Embedded WSNs car anti-theft system

introduction

Wireless sensor networks (WirelessSensorNetworks) is a combination of communication technology, computer technology, sensor technology and network technology. The wireless sensor network is composed of a large number of randomly distributed sensor nodes with real-time perception and self-organization capabilities. It has the advantages of high monitoring accuracy, good fault tolerance and wide coverage area brought by distributed processing. It is used in environmental monitoring and consumption. It has broad application prospects in many fields such as quasi-electronics, military reconnaissance, and traffic management, and is one of the hotspots of recent international research.

1. System design

The basic unit of the wireless sensor network is an embedded node with information collection and communication functions, so the design of the wireless sensor network is also the design of the node. In this paper, according to the functional requirements of the wireless sensor network, according to the idea of ​​the embedded system genre, each functional module component is selected. The hardware structure of the embedded wireless sensor network node is designed by focusing on the cost performance and scalability of the node. According to functional requirements, each independent function is modularized, and the hardware architecture of the node is shown in Figure 1.

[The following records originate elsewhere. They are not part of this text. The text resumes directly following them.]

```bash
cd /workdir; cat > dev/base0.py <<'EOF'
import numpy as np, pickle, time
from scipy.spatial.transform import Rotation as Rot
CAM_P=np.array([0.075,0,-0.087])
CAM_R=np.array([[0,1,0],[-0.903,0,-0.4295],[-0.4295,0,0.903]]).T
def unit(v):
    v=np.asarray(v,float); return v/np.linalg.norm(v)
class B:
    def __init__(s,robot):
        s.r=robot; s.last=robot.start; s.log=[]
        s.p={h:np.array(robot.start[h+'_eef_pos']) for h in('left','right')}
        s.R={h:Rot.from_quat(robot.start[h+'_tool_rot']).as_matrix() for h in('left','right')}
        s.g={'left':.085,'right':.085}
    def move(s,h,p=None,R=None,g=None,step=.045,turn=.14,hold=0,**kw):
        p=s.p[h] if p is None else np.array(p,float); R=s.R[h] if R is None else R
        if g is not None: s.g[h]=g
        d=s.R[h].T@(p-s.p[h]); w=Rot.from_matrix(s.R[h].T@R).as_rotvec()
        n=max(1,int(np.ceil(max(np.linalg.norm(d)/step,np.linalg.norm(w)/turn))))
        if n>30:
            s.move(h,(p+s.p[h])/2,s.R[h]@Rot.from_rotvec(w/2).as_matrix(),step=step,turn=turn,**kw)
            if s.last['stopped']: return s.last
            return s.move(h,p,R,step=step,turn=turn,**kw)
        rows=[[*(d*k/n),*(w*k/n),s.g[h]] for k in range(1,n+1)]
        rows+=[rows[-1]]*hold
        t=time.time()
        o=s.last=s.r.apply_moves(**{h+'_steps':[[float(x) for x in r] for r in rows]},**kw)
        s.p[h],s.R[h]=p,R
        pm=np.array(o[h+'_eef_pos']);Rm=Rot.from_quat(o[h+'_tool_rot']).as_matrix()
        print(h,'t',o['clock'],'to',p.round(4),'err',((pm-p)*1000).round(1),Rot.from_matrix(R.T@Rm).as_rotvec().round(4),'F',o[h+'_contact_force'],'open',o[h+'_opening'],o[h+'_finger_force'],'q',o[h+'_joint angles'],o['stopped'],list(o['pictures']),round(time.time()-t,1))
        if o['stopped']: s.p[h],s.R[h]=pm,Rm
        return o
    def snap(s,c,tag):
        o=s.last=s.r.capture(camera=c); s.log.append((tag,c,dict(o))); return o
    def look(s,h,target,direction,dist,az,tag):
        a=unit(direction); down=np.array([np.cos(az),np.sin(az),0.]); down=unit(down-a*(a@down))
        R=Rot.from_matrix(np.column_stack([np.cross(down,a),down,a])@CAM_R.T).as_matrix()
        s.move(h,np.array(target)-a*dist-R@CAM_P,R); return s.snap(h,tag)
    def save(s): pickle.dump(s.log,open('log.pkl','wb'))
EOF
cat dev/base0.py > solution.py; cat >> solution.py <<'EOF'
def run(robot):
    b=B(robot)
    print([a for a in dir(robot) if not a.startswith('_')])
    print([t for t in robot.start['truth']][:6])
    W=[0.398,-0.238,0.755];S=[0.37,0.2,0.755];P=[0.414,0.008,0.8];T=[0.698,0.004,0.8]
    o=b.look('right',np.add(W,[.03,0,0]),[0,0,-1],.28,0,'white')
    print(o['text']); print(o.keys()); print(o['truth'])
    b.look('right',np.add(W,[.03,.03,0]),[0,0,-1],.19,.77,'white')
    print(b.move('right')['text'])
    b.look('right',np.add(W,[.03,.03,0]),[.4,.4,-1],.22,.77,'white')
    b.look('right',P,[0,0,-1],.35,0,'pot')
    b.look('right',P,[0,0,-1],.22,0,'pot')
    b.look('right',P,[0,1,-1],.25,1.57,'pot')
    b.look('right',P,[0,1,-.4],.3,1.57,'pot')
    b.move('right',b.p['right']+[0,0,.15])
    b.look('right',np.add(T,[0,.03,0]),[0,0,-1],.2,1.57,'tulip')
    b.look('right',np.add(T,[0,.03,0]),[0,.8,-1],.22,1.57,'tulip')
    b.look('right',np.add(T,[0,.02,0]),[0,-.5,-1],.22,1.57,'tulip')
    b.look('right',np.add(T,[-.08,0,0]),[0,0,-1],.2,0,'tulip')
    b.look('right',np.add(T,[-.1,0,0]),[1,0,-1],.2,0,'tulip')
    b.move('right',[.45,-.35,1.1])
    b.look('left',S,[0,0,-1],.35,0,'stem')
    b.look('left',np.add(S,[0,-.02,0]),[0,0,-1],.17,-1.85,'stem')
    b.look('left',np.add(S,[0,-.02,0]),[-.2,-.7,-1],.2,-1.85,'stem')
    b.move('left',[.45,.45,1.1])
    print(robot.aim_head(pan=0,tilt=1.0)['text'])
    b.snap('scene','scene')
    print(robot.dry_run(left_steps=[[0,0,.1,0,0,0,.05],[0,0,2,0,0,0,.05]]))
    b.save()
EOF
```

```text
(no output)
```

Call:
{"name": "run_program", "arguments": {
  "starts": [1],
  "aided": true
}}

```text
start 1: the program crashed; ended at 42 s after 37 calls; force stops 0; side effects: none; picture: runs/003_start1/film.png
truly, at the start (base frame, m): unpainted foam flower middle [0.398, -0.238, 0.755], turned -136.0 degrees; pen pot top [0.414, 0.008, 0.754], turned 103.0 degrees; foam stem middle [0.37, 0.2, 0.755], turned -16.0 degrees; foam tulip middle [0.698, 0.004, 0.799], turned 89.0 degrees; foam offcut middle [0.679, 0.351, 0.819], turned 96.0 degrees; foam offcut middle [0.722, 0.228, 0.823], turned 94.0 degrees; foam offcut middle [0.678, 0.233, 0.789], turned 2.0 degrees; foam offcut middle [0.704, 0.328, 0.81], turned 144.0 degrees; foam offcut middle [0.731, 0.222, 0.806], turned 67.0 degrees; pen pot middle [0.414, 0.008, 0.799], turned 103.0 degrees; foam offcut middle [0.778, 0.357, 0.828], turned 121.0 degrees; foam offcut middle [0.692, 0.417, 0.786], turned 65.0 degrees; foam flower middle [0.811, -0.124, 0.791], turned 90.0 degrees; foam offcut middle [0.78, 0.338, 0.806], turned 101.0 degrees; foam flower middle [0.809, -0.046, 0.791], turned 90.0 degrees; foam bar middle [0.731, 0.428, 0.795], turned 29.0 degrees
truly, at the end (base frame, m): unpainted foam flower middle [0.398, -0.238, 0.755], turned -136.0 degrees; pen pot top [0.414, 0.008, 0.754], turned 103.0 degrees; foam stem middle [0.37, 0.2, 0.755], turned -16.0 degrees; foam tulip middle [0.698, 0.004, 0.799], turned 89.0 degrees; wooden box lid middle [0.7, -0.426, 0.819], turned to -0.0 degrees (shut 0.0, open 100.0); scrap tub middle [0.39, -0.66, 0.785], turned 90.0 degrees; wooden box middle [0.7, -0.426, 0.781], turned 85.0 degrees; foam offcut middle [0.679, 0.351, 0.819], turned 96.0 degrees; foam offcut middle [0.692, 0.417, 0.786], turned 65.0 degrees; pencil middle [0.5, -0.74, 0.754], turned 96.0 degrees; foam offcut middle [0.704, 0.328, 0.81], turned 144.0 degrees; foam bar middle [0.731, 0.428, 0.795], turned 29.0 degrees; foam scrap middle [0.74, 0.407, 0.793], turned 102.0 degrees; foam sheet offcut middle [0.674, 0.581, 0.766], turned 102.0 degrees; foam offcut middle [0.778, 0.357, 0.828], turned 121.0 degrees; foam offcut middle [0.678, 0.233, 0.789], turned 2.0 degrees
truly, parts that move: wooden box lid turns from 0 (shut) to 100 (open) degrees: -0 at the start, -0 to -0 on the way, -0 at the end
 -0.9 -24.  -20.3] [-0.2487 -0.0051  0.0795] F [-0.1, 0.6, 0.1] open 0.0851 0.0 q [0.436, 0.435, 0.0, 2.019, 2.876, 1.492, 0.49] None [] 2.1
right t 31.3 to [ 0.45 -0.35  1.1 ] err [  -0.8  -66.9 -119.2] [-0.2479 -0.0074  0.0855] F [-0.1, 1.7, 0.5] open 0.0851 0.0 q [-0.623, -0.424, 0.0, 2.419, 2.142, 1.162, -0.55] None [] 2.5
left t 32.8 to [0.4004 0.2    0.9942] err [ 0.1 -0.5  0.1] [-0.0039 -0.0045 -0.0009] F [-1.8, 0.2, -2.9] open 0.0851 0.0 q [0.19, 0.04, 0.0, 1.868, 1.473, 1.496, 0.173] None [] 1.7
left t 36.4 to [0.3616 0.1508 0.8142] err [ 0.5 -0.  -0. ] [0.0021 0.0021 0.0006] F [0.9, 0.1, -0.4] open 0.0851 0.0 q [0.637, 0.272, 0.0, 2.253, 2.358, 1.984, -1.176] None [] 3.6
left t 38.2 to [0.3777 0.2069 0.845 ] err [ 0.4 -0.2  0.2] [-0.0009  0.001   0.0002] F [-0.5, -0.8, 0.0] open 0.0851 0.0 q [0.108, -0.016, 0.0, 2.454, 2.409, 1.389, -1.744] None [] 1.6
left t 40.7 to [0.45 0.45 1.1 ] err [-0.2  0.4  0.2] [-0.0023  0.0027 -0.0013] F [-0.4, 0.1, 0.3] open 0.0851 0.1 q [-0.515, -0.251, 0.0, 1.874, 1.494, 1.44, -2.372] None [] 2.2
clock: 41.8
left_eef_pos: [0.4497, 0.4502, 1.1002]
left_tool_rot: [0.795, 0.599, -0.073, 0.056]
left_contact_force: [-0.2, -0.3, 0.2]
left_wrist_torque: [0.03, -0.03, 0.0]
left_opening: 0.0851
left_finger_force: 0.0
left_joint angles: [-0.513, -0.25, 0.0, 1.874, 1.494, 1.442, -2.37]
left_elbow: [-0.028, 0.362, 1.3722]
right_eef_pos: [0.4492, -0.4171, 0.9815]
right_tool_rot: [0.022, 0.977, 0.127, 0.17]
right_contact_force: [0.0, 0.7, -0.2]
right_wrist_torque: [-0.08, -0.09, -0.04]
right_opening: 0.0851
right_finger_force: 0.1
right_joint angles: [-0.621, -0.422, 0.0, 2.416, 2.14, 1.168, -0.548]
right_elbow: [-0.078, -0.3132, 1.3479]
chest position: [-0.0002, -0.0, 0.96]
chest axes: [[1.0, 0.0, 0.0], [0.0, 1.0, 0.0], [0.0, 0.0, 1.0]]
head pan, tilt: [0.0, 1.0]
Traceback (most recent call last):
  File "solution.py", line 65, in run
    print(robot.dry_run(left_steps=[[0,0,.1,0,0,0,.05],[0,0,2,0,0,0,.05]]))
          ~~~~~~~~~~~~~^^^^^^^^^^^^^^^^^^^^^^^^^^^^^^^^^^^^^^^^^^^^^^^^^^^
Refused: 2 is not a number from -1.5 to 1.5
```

This article integrates the hardware platform factors, and the system software uses the embedded real-time operating system FreeRTOS. Since the cluster head node needs to have GPRS data transmission function, it is also very important to have TCP / IP protocol stack in the software system. This article selects the embedded real-time operating system FreeRTOS publicly released on the well-known open source website SourceForge as the basis of the system software system design, and selects uIP that has been ported to FreeRTOS as the system TCP / IP protocol stack. In the design of the node networking module, this paper transplants software that conforms to the ZigBee specification, thus providing a basis for the development of application layer programs such as node networking and routing. Figure 2 shows the software architecture of the system.

2 Wireless sensor network node hardware design

21ARM processor module communication circuit design

In the process of data transmission using GPRS module, in order to facilitate system testing, this article uses the one-wire two-wire serial port DBGCOM provided by AT91SAM7S256 to display the data sent by the CPU to the GPRS module, and the remaining USARTO to display the data sent by the GPRS module to the CPU. It realizes the monitoring and analysis of the sent and received data, and provides a good interface for the debugging of the system functions.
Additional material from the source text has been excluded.